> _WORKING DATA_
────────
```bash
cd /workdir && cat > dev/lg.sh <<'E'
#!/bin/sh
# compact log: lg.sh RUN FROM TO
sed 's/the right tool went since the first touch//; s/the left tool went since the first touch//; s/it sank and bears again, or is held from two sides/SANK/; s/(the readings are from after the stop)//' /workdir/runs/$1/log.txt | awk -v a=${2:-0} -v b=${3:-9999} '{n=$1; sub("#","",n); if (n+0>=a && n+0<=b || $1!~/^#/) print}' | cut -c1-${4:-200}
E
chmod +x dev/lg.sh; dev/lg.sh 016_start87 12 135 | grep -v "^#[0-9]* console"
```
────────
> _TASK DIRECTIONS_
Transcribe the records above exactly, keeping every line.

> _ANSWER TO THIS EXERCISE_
```bash
cd /workdir && cat > dev/lg.sh <<'E'
#!/bin/sh
# compact log: lg.sh RUN FROM TO
sed 's/the right tool went since the first touch//; s/the left tool went since the first touch//; s/it sank and bears again, or is held from two sides/SANK/; s/(the readings are from after the stop)//' /workdir/runs/$1/log.txt | awk -v a=${2:-0} -v b=${3:-9999} '{n=$1; sub("#","",n); if (n+0>=a && n+0<=b || $1!~/^#/) print}' | cut -c1-${4:-200}
E
chmod +x dev/lg.sh; dev/lg.sh 016_start87 12 135 | grep -v "^#[0-9]* console"
```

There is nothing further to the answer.